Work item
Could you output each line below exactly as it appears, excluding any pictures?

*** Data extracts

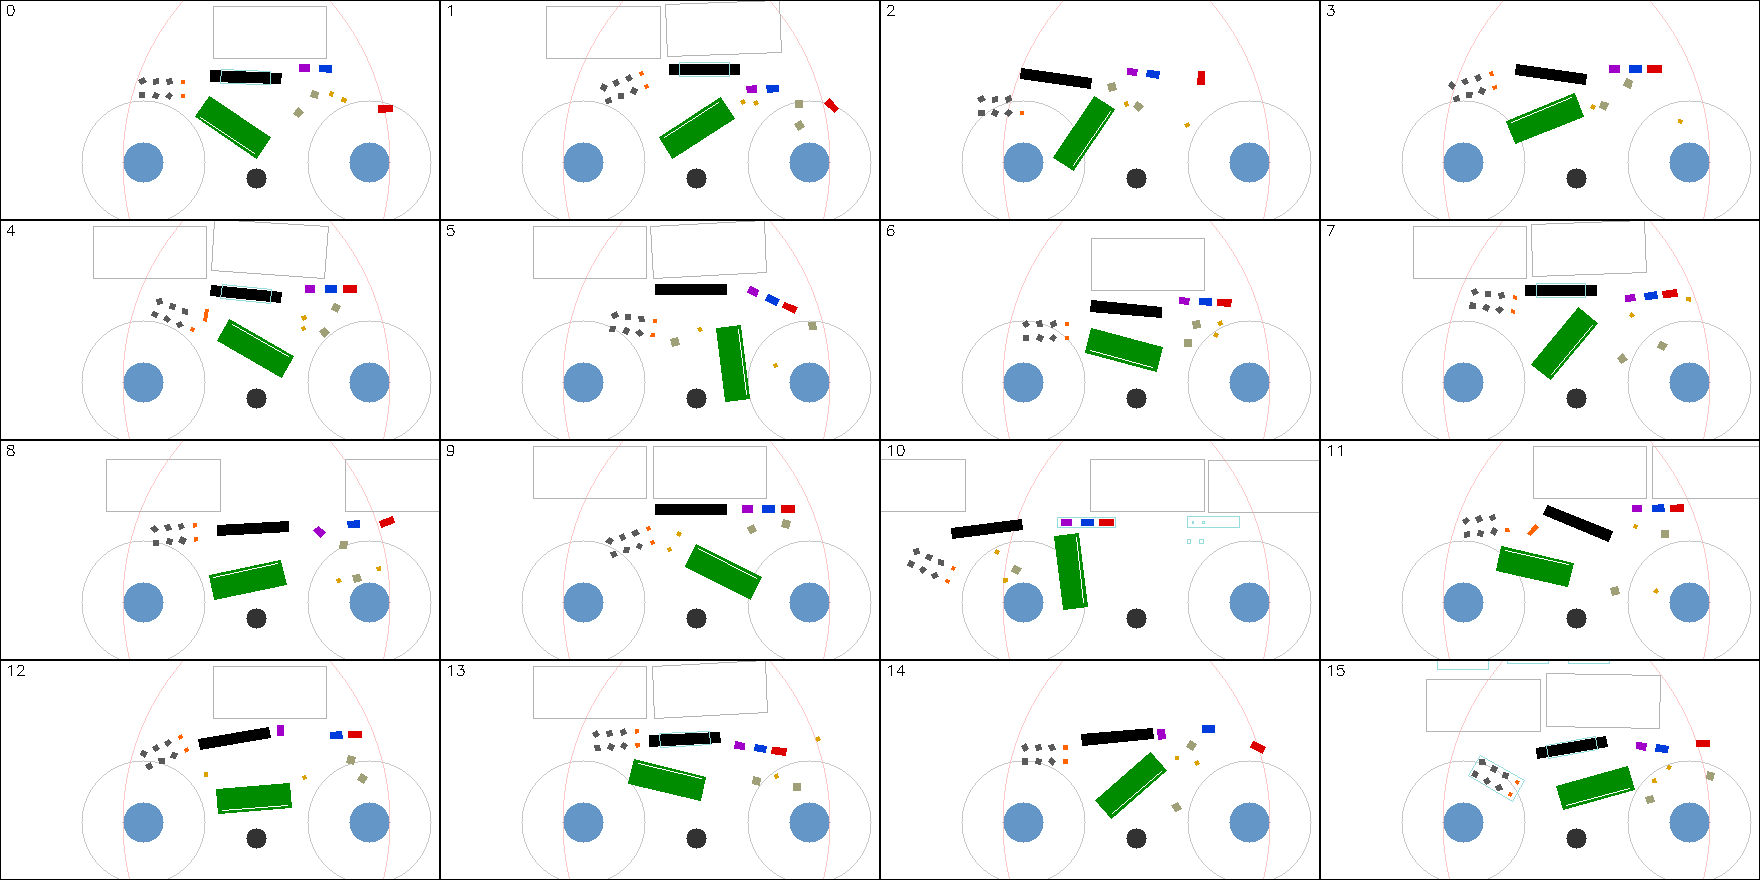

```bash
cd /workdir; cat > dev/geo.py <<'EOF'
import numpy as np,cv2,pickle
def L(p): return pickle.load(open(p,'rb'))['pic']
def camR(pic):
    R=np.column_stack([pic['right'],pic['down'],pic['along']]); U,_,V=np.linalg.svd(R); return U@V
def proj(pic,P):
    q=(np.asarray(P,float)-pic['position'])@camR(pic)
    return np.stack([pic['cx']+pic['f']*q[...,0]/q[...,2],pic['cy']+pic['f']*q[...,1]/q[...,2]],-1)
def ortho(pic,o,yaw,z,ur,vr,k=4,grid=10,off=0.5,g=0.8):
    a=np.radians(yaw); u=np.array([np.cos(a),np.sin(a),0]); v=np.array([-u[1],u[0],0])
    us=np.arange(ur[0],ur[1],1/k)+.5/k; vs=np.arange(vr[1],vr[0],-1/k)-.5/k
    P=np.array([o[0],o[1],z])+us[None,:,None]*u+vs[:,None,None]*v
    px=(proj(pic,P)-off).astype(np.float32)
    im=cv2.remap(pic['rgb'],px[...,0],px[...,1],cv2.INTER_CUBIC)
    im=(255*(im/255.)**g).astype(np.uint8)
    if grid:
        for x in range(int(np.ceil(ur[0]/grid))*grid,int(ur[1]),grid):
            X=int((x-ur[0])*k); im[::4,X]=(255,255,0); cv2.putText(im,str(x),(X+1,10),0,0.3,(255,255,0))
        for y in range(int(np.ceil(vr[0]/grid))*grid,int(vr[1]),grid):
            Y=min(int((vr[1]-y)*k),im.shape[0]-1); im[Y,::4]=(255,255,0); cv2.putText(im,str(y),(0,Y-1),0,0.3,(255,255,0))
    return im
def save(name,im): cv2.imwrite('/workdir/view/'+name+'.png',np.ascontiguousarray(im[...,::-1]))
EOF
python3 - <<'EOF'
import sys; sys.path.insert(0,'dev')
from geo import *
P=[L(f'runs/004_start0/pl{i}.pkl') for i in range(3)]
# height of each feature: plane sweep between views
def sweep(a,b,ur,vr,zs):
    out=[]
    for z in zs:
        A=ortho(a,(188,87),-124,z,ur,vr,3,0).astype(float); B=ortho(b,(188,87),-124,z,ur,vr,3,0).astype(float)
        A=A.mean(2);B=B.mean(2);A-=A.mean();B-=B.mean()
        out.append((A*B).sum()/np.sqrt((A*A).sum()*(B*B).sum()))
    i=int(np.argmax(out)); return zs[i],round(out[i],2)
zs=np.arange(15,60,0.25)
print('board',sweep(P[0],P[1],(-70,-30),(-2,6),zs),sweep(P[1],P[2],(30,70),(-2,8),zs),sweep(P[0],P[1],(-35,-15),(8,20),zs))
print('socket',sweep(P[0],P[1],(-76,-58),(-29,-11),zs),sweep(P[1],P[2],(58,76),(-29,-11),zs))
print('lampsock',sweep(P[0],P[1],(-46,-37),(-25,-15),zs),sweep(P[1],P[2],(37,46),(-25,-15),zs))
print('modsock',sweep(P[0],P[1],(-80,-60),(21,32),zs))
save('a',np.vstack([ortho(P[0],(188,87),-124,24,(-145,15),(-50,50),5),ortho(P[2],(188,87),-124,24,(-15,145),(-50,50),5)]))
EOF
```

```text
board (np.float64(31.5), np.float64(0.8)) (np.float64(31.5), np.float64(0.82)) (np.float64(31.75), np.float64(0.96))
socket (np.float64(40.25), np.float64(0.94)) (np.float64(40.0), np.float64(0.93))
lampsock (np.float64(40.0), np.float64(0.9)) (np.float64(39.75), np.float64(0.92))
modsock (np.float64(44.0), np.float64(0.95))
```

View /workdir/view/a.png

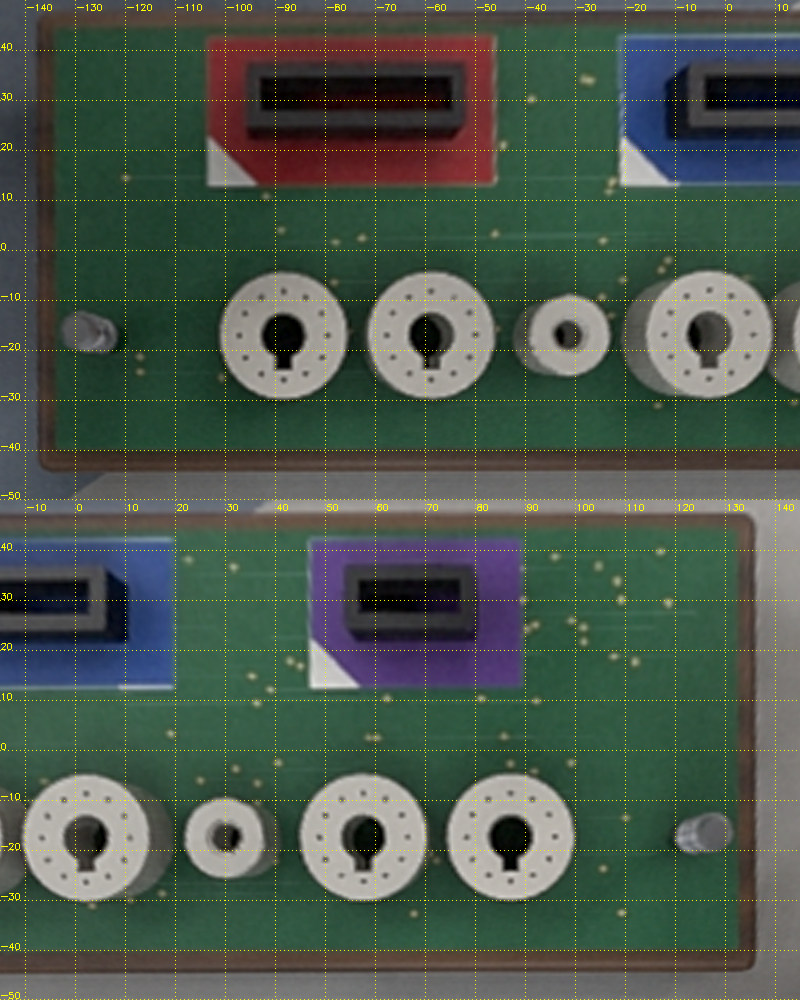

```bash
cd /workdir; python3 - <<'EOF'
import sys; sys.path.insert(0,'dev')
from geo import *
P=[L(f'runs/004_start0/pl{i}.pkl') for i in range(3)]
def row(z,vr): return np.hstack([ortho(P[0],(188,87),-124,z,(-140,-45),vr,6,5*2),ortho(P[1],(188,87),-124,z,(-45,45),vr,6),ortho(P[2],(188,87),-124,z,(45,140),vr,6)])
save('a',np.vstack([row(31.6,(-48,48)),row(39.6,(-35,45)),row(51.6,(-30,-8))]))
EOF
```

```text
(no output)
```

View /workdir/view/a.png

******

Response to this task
```bash
cd /workdir; cat > dev/geo.py <<'EOF'
import numpy as np,cv2,pickle
def L(p): return pickle.load(open(p,'rb'))['pic']
def camR(pic):
    R=np.column_stack([pic['right'],pic['down'],pic['along']]); U,_,V=np.linalg.svd(R); return U@V
def proj(pic,P):
    q=(np.asarray(P,float)-pic['position'])@camR(pic)
    return np.stack([pic['cx']+pic['f']*q[...,0]/q[...,2],pic['cy']+pic['f']*q[...,1]/q[...,2]],-1)
def ortho(pic,o,yaw,z,ur,vr,k=4,grid=10,off=0.5,g=0.8):
    a=np.radians(yaw); u=np.array([np.cos(a),np.sin(a),0]); v=np.array([-u[1],u[0],0])
    us=np.arange(ur[0],ur[1],1/k)+.5/k; vs=np.arange(vr[1],vr[0],-1/k)-.5/k
    P=np.array([o[0],o[1],z])+us[None,:,None]*u+vs[:,None,None]*v
    px=(proj(pic,P)-off).astype(np.float32)
    im=cv2.remap(pic['rgb'],px[...,0],px[...,1],cv2.INTER_CUBIC)
    im=(255*(im/255.)**g).astype(np.uint8)
    if grid:
        for x in range(int(np.ceil(ur[0]/grid))*grid,int(ur[1]),grid):
            X=int((x-ur[0])*k); im[::4,X]=(255,255,0); cv2.putText(im,str(x),(X+1,10),0,0.3,(255,255,0))
        for y in range(int(np.ceil(vr[0]/grid))*grid,int(vr[1]),grid):
            Y=min(int((vr[1]-y)*k),im.shape[0]-1); im[Y,::4]=(255,255,0); cv2.putText(im,str(y),(0,Y-1),0,0.3,(255,255,0))
    return im
def save(name,im): cv2.imwrite('/workdir/view/'+name+'.png',np.ascontiguousarray(im[...,::-1]))
EOF
python3 - <<'EOF'
import sys; sys.path.insert(0,'dev')
from geo import *
P=[L(f'runs/004_start0/pl{i}.pkl') for i in range(3)]
# height of each feature: plane sweep between views
def sweep(a,b,ur,vr,zs):
    out=[]
    for z in zs:
        A=ortho(a,(188,87),-124,z,ur,vr,3,0).astype(float); B=ortho(b,(188,87),-124,z,ur,vr,3,0).astype(float)
        A=A.mean(2);B=B.mean(2);A-=A.mean();B-=B.mean()
        out.append((A*B).sum()/np.sqrt((A*A).sum()*(B*B).sum()))
    i=int(np.argmax(out)); return zs[i],round(out[i],2)
zs=np.arange(15,60,0.25)
print('board',sweep(P[0],P[1],(-70,-30),(-2,6),zs),sweep(P[1],P[2],(30,70),(-2,8),zs),sweep(P[0],P[1],(-35,-15),(8,20),zs))
print('socket',sweep(P[0],P[1],(-76,-58),(-29,-11),zs),sweep(P[1],P[2],(58,76),(-29,-11),zs))
print('lampsock',sweep(P[0],P[1],(-46,-37),(-25,-15),zs),sweep(P[1],P[2],(37,46),(-25,-15),zs))
print('modsock',sweep(P[0],P[1],(-80,-60),(21,32),zs))
save('a',np.vstack([ortho(P[0],(188,87),-124,24,(-145,15),(-50,50),5),ortho(P[2],(188,87),-124,24,(-15,145),(-50,50),5)]))
EOF
```

```text
board (np.float64(31.5), np.float64(0.8)) (np.float64(31.5), np.float64(0.82)) (np.float64(31.75), np.float64(0.96))
socket (np.float64(40.25), np.float64(0.94)) (np.float64(40.0), np.float64(0.93))
lampsock (np.float64(40.0), np.float64(0.9)) (np.float64(39.75), np.float64(0.92))
modsock (np.float64(44.0), np.float64(0.95))
```

View /workdir/view/a.png


```bash
cd /workdir; python3 - <<'EOF'
import sys; sys.path.insert(0,'dev')
from geo import *
P=[L(f'runs/004_start0/pl{i}.pkl') for i in range(3)]
def row(z,vr): return np.hstack([ortho(P[0],(188,87),-124,z,(-140,-45),vr,6,5*2),ortho(P[1],(188,87),-124,z,(-45,45),vr,6),ortho(P[2],(188,87),-124,z,(45,140),vr,6)])
save('a',np.vstack([row(31.6,(-48,48)),row(39.6,(-35,45)),row(51.6,(-30,-8))]))
EOF
```

```text
(no output)
```

View /workdir/view/a.png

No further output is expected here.